The answer would be adding a low-pass filter, like capacitor and inductor, on the output of the charger to smooth the ripple out. That is both expensive for high currents and unnecessary when charging SLAs (if anything the pulses are beneficial to break down plate sulfation), so many units don't have a lot in the way of output filters.

Alternators are variable frequency, 3-phase rectified, unfiltered power sources by the way, but they start with nice sine waves and, with three phases combined, the difference between RMS and peak is quite modest (8.9% higher, if I didn't screw up), which is why they never cause us much grief.
At 3.50V/cell RMS, the theoretical peak (with zero charging current) wouldn't exceed 3.66V and that is a long way from breaking down the electrolyte.

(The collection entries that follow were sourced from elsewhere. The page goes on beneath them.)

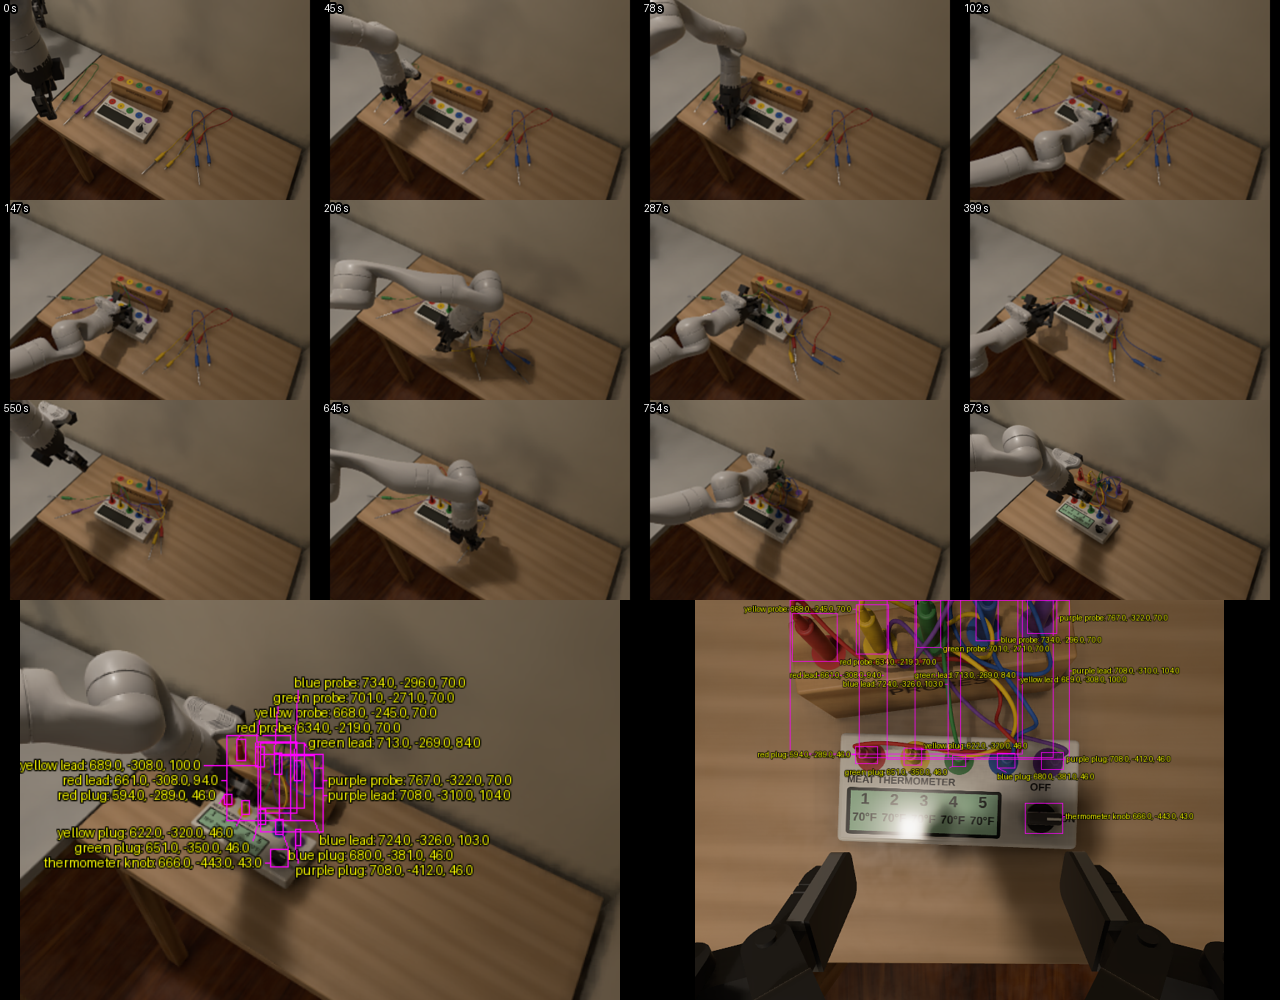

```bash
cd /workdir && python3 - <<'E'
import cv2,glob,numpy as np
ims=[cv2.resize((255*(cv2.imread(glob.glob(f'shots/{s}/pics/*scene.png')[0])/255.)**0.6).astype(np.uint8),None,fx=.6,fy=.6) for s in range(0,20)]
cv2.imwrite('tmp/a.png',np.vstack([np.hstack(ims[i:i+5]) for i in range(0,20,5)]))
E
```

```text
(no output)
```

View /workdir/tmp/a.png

If we do the same calculation for an equivalent single-phase charger, peak is 29% higher than RMS: 4.51V, goodbye LFP cell! That stands for the common basic AC mains transformer + rectifier battery charger.

I filter the cell voltages on my BMS boards and we don't want millisecond reaction times for battery protection anyway, it would be far too cranky and achieve nothing.
Keeping an eye on peak voltage is not silly however considering what can sometimes get hooked up to lithium batteries. It is a very interesting observation that you have made here, thanks.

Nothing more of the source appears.